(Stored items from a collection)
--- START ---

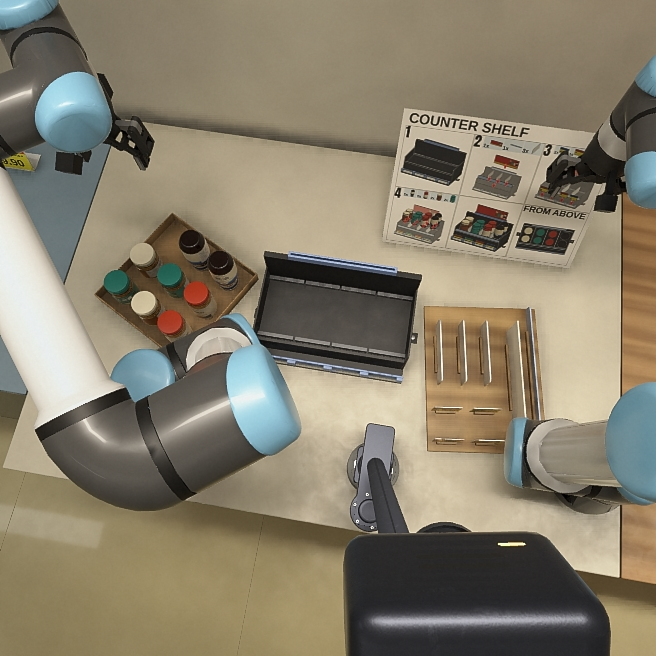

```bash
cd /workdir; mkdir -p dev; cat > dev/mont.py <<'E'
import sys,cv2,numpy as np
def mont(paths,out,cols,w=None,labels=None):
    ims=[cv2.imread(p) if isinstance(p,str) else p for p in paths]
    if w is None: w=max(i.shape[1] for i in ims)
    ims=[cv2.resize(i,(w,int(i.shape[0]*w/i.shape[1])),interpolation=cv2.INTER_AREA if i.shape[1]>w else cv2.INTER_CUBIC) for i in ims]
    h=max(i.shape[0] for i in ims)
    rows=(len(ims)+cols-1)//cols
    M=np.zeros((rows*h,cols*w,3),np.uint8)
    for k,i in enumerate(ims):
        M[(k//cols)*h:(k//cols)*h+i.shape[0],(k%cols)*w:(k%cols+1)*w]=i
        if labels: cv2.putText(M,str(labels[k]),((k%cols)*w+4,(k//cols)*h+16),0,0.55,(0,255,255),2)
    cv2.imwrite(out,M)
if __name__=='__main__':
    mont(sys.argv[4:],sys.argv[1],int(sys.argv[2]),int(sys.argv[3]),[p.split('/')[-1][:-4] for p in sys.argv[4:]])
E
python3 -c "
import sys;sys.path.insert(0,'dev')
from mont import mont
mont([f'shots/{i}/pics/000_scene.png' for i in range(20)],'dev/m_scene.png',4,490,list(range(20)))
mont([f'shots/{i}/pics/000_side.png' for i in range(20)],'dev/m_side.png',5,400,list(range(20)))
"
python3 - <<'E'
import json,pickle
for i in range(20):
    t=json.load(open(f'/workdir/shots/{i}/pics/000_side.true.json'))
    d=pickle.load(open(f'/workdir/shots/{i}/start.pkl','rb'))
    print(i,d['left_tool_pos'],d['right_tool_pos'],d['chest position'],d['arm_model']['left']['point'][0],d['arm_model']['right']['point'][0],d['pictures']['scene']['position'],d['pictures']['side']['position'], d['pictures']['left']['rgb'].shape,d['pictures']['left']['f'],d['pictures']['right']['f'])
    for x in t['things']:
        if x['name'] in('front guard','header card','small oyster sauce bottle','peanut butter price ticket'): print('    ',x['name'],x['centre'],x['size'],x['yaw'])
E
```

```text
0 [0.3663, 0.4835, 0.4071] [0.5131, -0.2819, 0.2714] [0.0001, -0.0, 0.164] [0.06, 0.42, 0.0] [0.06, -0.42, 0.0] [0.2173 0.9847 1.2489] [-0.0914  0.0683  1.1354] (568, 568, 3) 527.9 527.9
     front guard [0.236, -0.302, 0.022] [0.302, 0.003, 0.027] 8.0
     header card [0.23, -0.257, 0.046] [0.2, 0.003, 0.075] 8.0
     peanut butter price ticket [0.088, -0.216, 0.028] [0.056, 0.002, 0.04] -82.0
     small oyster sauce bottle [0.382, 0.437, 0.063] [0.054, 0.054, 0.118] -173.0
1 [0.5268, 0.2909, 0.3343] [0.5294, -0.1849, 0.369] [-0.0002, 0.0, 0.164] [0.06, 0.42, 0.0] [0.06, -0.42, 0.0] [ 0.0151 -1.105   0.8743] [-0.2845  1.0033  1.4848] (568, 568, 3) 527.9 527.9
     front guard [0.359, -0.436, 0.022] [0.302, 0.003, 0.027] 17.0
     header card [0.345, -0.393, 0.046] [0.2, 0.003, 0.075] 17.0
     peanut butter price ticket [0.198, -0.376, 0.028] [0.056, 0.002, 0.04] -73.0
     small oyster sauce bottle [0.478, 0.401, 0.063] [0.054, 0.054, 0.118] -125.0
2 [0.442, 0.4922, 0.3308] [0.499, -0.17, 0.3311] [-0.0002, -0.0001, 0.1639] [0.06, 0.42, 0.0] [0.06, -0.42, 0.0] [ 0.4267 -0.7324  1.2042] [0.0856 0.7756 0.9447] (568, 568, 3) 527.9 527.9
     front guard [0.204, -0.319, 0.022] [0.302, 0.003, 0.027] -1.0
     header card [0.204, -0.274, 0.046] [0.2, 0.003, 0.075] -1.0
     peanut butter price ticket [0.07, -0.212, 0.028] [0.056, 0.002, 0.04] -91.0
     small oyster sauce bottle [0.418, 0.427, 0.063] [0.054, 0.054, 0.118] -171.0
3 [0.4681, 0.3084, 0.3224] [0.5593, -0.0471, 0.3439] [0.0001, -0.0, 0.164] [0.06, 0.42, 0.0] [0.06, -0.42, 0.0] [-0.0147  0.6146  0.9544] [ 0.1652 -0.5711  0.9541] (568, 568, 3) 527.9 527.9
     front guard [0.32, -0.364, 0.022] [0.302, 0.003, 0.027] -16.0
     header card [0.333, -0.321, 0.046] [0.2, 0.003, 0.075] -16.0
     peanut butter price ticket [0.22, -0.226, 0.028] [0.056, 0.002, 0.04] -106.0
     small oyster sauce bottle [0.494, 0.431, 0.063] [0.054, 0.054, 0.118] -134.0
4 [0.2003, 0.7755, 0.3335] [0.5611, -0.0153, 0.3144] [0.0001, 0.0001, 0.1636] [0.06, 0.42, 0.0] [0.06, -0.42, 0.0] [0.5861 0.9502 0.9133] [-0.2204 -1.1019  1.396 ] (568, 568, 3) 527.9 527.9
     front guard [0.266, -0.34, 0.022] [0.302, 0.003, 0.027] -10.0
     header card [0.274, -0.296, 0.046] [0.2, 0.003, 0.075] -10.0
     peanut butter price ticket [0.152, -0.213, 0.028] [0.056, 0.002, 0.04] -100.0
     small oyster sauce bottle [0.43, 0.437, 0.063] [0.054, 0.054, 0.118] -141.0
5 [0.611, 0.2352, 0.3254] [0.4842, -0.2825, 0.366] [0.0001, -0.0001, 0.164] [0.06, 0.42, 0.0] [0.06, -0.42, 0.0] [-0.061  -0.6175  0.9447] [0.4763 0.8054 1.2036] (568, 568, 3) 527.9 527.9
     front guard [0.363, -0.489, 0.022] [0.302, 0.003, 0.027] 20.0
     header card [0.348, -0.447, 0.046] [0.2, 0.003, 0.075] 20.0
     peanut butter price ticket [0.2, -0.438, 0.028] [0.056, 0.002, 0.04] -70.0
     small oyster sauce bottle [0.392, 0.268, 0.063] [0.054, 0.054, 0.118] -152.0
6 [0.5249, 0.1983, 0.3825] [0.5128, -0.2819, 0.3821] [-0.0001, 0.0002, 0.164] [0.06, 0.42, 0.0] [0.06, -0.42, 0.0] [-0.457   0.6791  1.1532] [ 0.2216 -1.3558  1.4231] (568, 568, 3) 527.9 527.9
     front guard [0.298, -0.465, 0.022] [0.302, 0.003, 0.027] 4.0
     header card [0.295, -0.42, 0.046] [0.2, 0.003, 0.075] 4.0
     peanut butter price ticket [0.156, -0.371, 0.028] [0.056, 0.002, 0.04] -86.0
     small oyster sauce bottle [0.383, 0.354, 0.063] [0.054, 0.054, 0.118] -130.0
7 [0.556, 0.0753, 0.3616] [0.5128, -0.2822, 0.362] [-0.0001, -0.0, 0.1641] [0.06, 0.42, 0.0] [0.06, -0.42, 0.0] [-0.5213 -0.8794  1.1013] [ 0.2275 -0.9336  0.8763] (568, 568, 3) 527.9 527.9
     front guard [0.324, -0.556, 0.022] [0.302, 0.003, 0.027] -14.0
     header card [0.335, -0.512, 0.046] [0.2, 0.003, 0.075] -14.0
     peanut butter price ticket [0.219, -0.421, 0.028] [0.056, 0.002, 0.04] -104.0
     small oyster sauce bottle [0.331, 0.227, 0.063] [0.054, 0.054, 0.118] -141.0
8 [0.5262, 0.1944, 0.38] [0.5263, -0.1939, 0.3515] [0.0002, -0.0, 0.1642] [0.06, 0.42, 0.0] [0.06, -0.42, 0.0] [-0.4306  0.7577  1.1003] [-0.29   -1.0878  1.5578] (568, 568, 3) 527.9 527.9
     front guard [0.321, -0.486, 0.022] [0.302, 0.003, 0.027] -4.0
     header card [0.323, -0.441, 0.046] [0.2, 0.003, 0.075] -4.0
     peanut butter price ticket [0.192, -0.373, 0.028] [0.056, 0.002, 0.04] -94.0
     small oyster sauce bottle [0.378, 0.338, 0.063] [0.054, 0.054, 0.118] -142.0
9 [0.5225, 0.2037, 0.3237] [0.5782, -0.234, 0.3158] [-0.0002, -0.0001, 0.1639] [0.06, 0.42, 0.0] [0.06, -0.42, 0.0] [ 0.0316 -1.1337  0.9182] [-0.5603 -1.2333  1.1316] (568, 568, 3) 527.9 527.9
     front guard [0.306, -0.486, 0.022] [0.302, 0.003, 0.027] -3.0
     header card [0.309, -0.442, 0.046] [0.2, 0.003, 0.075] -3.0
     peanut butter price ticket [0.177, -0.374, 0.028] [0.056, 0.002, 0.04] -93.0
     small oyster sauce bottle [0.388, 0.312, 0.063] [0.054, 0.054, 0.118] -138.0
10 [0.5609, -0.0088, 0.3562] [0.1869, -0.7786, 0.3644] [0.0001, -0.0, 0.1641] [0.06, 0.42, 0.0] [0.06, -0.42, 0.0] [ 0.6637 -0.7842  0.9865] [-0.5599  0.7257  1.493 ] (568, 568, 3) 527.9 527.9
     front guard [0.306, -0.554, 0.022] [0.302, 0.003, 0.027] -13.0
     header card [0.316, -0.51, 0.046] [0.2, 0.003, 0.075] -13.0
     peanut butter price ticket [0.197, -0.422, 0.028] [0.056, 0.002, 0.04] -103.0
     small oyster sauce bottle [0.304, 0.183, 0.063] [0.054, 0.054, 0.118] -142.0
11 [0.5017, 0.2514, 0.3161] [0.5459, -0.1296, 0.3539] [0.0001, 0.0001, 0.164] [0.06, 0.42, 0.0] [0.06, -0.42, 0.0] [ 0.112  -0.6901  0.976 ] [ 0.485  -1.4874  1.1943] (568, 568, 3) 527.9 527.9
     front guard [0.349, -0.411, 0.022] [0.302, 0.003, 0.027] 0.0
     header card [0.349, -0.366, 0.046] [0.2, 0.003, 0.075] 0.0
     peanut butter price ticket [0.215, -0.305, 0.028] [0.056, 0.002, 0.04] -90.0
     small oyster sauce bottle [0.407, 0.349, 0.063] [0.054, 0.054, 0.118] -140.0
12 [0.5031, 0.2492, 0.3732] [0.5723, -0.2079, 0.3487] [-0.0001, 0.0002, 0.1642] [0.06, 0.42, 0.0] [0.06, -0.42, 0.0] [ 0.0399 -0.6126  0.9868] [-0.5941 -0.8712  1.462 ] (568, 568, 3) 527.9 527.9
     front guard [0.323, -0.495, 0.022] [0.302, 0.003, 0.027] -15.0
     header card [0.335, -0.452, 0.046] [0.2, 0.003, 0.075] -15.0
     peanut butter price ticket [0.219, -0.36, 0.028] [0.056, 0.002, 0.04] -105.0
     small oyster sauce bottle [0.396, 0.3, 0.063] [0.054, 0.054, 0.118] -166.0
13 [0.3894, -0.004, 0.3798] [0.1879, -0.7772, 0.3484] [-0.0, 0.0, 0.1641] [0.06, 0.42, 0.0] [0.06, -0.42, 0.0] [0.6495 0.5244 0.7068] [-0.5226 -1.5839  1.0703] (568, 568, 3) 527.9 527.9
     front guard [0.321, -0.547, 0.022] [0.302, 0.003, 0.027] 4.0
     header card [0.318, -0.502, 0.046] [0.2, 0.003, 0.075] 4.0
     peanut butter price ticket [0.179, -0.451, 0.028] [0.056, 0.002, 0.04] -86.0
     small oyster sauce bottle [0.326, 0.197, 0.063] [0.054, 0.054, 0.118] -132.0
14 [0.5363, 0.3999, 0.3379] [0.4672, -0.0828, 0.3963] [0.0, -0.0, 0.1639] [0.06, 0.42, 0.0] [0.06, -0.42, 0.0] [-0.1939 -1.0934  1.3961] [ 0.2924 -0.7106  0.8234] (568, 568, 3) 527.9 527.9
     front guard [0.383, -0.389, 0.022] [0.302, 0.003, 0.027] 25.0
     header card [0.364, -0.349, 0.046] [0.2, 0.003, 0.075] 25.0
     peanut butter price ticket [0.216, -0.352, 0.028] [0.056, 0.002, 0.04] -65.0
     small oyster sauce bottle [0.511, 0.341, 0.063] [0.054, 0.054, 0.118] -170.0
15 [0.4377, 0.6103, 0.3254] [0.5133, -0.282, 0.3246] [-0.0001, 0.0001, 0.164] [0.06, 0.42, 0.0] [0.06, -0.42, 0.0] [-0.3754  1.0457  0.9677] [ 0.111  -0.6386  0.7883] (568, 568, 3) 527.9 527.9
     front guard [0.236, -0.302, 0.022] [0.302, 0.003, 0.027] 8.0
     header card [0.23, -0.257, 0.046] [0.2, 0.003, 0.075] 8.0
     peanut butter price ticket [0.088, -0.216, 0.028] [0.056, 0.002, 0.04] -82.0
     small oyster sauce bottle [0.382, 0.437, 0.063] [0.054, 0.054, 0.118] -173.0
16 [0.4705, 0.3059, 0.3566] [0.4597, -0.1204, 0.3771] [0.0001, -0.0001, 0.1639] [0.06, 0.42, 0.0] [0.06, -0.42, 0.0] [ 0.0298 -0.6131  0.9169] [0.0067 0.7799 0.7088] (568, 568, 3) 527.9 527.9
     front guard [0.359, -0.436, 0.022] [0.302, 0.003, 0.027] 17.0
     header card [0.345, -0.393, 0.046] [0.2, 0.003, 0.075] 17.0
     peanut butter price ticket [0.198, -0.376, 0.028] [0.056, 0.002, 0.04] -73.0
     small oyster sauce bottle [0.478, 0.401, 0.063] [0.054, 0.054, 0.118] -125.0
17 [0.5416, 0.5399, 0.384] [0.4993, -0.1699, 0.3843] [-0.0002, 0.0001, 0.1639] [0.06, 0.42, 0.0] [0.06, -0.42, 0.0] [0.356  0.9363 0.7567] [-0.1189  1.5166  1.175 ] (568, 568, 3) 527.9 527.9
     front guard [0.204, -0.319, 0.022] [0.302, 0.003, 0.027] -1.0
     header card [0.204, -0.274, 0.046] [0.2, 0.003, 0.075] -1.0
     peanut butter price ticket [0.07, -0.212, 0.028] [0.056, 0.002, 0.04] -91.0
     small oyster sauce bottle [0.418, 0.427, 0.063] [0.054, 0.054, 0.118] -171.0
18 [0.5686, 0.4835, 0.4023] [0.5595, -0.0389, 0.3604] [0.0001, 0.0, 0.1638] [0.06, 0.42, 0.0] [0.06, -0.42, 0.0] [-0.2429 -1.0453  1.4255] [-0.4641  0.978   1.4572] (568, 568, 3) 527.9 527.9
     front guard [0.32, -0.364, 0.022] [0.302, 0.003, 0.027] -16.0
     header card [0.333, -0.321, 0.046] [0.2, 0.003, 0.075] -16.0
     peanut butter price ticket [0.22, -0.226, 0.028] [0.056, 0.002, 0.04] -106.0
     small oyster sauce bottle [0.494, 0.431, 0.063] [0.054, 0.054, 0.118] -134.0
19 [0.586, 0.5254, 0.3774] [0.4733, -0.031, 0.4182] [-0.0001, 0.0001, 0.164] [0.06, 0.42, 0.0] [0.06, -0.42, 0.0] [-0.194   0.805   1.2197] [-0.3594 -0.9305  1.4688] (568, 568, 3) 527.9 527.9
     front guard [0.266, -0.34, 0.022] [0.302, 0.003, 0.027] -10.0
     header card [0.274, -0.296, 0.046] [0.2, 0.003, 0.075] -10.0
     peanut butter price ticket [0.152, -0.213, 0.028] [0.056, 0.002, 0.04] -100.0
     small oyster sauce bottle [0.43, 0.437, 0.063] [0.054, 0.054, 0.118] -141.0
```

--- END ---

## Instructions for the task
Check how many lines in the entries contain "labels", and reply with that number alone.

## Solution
2